Оливия открыла было рот, чтобы задать следующий вопрос, но Вишневская ее опередила.
– Отец в душе очень страдал от того, что они были так стеснены в средствах. Он искренне любил Оленьку, потакал всем ее капризам. Заметив, что она частенько стала задерживаться в редакции, пропадать на каких-то сомнительных званых вечерах, он решился на отчаянный шаг. Один ушлый парижский галерист давно предлагал выставить его картины при условии, что из непроданных предметов тот выберет кое-что для своей коллекции – в счет оплаты за хлопоты. Надо отдать ему должное: за время вернисажа отец заработал довольно крупную сумму. Часть денег он сразу потратил на подарок маме: купил у ювелира на Больших бульварах аметистовые серьги и браслет работы Луи Дюваля. По легенде гарнитур принадлежал в прошлом какой-то княжне. Преподнося его жене, он старался не думать о том, что весь «Московский цикл» рисунков, собранный из бережно хранимых воспоминаний юности, принадлежит теперь человеку, для которого эти «трепетные хроники сердца» – просто товар… Средства в голодный год, когда приходилось выбирать между горячим ужином и вязанкой дров для камина, им были очень нужны, но ведь лиловые серьги-жирандоли так чудесно шли к Оленькиному нежному лицу… Остальное для отца было неважно.
Зоя замолчала. По газону за приоткрытым окном замшевой поступью проследовал дымчатый кот. Сорвавшись с набрякшей ветки, на столик со стуком упало крупное яблоко.
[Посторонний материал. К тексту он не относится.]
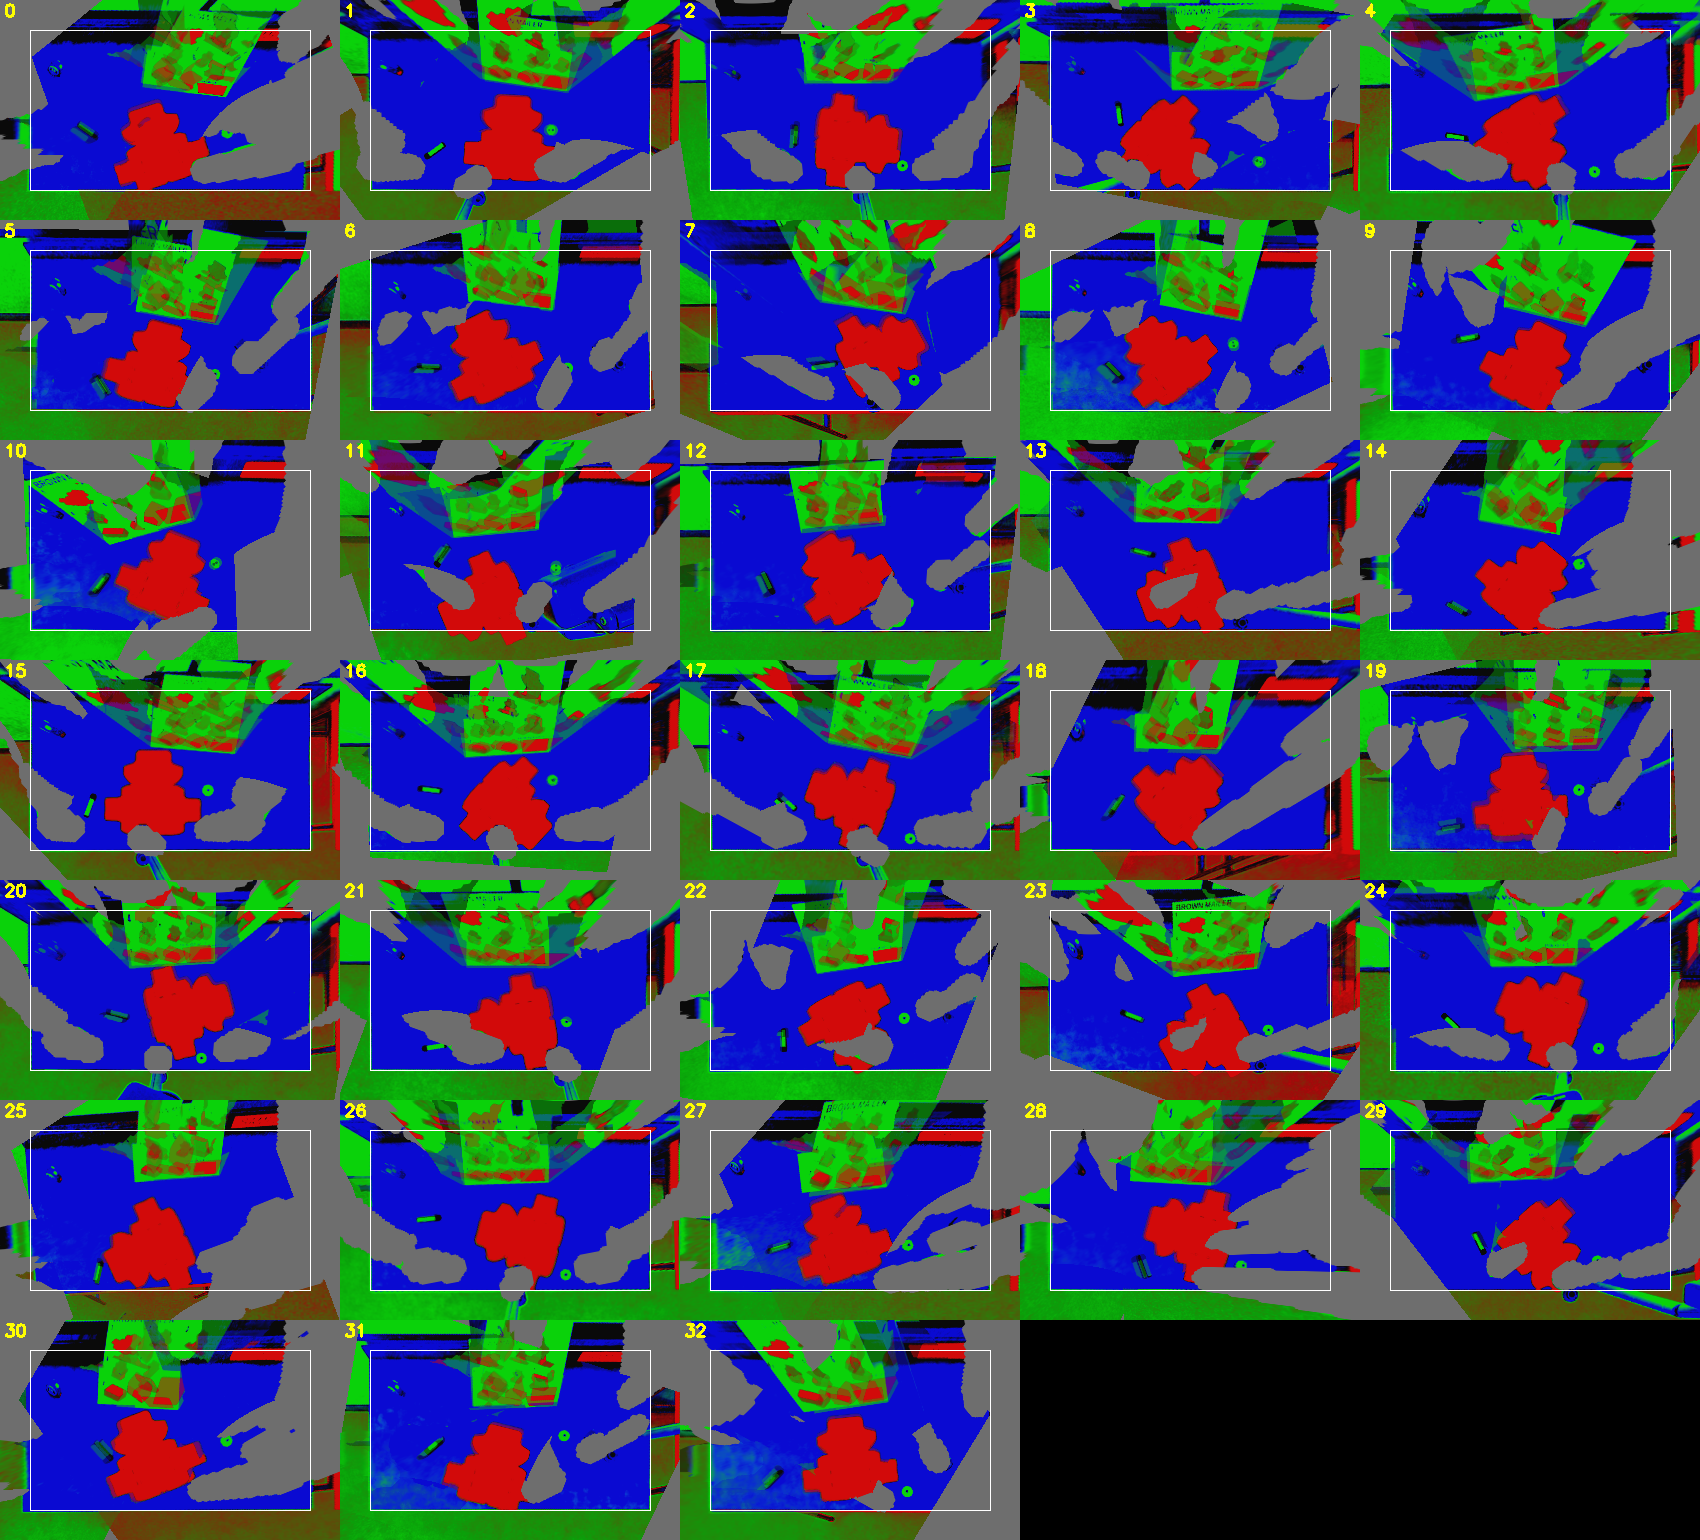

Оливия перевела взгляд на отреставрированную фотографию, стоявшую в рамке на каминной полке. На ней Андрей Вишневский в курортном канотье придерживал за локоть свою юную жену – в свободном муаровом платье, со взбитыми по моде волосами, она склонила голову набок, давая всем полюбоваться сверкающим каскадом панделоков.
– Давайте вернемся к творчеству вашего отца. Насколько я знаю, лет десять назад вам удалось выкупить «Московский цикл» у какого-то частного лица.
– Я действительно уделила немало времени, чтобы вернуть себе все работы, какие смогла разыскать. Но несколько очень значимых для нашей семьи полотен исчезли совершенно бесследно. Кстати, с одним из них связана удивительная история… Дело было совсем недавно. Знаете что, а давайте ненадолго прервемся? Я угощу вас кофе и нормандским пирогом по моему рецепту.
Из-за камеры раздался вздох облегчения – Аврелий, видимо, с нетерпением ждал этого момента. Достав из кармана смятую пачку сигарет, он вышел за дверь и тут же рухнул в шезлонг. С наслаждением затянувшись, оператор подставил лицо сентябрьскому солнцу – пускай дамы поболтают, а он передохнет…
– …И добавьте немного вот этого ликера. – Зоя достала из шкафчика сосуд, в котором одиноко плавал разбухший апельсин. – Отец называл его «44» – ровно столько дней нужно настаивать смесь из кальвадоса, фруктов и кофейных зерен, прежде чем она станет пригодной к употреблению. Вот смотрите, буквально чайная ложечка и… – она втянула ноздрями тонкий аромат, – увидите, ваш кофе зазвучит совсем иначе!
Оливия не посмела отказать актрисе, хотя регулярность, с которой хозяйка большого дома употребляла тот или иной «традиционный нормандский напиток», несколько настораживала.
– Так вот вам история. – Напившись жгучего нектара, Зоя вытянулась на бархатной оттоманке, расположившейся в самом углу гостиной, рядом с книжным шкафом. – Мой отец страстно желал обзавестись потомством. Это и неудивительно – в момент женитьбы ему было уже далеко за тридцать. А вот мама никуда не торопилась. Она была юна и полна пылких надежд: ей страстно хотелось общества, балов, приемов, газетных хроник и прочей мишуры, подтверждающей, что она составила хорошую партию. Она видела себя женой гения, великого творца – пускай немного несуразного и хмурого, но, несомненно, привлекательного. Отец на людях всегда держался отстраненно и, отказываясь поддакивать случайным собеседникам, рассеянно смотрел по сторонам. Мама, пытаясь компенсировать его угрюмость и отсутствие светских манер, любезно кивала головой направо и налево, рассыпаясь в любезностях, которые, впрочем, звучали из ее уст вполне естественно.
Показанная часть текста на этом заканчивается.